Type Tim, performance artist, sculptor, wild thing.

For a wild thing, "Typewriter" Tim Jordan  (Type Tim for short) has a soft side he's not afraid of showing, all over his fuzzy body.  Yes, I've gotten to see most of it, and it is quite hairy, but then, so are his tattoos, appropriately so.  Wild things and scenes from Maurice Sendak's Where the Wild Things Are wrap around Type Tim's body and get to do what most people don't.  They brush his teeth with him, sleep with him, skateboard with him, shower with him, play (yes play) the typewriter with him, blowtorch vintage typewriters into sculptures with him (are you starting to get why they call him Type Tim?), and most thrilling of all, they even get to ride at speeds of 150 mph on motorcycles with him (safely covered in protective gear, of course). 

Where the Wild Things Are dragon, from "and in and out of weeks and almost over a year to where the wild things are"  

20 year veteran tattoo artist, and long time friend of Type Tim,  Tyrone "Red" Cooley, of West End Tattoo in Atlanta, Georgia, is the creator of these wild thing tats.  These tattoo art replications of one of the most beloved children's books  took three years to complete. From 2010 through 2012 Type Tim sat through 18 sittings, 3-6 hours each, for a total of 80 hours.  The pain, he says, was relative.

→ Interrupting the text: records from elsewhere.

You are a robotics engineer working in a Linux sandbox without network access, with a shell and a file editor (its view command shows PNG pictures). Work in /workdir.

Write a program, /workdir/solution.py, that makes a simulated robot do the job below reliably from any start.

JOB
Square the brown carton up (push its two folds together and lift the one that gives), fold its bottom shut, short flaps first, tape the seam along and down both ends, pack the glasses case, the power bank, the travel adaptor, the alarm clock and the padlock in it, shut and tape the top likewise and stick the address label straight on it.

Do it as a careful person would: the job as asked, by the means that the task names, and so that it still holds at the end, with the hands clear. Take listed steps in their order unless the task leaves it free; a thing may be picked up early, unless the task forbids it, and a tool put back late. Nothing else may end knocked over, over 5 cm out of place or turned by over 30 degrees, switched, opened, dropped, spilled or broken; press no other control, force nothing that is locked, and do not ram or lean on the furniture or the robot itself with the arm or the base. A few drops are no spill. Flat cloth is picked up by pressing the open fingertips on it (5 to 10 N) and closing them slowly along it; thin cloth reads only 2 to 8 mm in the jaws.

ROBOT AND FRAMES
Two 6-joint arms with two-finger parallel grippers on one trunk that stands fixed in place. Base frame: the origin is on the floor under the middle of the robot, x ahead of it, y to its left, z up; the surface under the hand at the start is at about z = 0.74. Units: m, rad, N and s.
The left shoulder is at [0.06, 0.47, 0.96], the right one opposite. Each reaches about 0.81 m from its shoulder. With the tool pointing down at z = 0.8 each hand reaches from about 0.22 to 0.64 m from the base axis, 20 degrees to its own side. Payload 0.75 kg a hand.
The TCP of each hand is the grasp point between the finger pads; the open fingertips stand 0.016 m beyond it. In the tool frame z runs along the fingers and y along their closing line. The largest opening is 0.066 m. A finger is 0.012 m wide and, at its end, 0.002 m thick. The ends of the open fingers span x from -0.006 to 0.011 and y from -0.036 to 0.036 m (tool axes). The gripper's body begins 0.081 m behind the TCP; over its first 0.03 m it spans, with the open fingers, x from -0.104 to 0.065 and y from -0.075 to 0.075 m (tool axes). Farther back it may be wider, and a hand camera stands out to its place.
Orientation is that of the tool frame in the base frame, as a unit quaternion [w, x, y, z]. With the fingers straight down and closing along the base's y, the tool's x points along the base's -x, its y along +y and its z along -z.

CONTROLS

I wanted to do images from Where the Wild Things Are because it is my favorite book and I love the imagery. We started with the back and decided each placement relative to what was done before. And it kept growing...but now we are done!

If you want to see his tattoos in person, going to one of his shows is a must.  That's also where you'll find out one of the reasons why he's got a typewriter in his name.

What Type Tim wants most out of his performances is to reach a reciprocal connection with his audience. And what better way to connect with someone than through a reminder of the familial inner child. It's a connection that all of us have with each other. If we only stop to listen and to feel, we'll see that it is there.  And so you'll hear bits of Dr. Seuss, Shel Silverstein, and always, always, you'll get Maurice Sendak's Where the Wild Things Are

Maurice Sendak's Where the Wild Things Are reverse image without max from: "the night Max wore his wolf suit and made mischief of one kind"

Now, don't go thinking that his shows are going to be all warm and soft and gentle.  On the contrary, children's stories and verses make up only a small part of his shows, and even then they are performed with a hard edge. In reality, his performances are filled with lights, sounds,  wild, funky, and with crazy (the good kind).  And all of this is happening with a typewriter and various musical artists.  Type Tim describes them as

"Ever unique, funky, stream of unconscious performance art happening with a typewriter player that needs to be experienced to be believed."

What's the craziest thing he's ever done at a performance? 

PG answer - While performing the "Wild Rumpus" (part of the book) at my last show at KU, fresh out of a body bag, naked in Lawrence KS, the KU drum corp played tribal drums from the back of the room, and a Harley Davidson fired up and rolled out onto the dance floor as my 15 piece funk band, joined by stripping women onstage, jammed with the drums spreading out all over the room...at the end of the show hundreds of people lined up on stage to give me a hug goodbye... 

A rumpussing Max, whose wolf suit tail wraps around to the front. 

from the front cover of Maurice Sendak's Where the Wild Things Are

island and trees from Maurice Sendak's Where the Wild Things Are back cover. 

wild things in a wild rumpus

 More wild things rumpus from the center plates of Maurice Sendak's Where the Wild Things Are. 

 "till Max said, "BE STILL!" and tamed them with the magic trick" 

Type Tim Bonus Material

My first typewriter was my Mom's Royal "Quiet De Lux" and is the model I tend to use. They sound great, hold up to a beating, and are lightweight. Everybody wants me to play them all the time but without a band with me, it gets kinda old pretty quick...The typewriter, for me, is a concept and art, less the tick-tick sound it makes...
I play a Royal Mercury from the 60's right now. It is my 6th one (I play them so hard I tend to break them...)that has been rigged for direct sound by John Higgins, a local guitar tech/restorer.

Wild rumpus in session, Maurice Sendak's Where the Wild Things Are.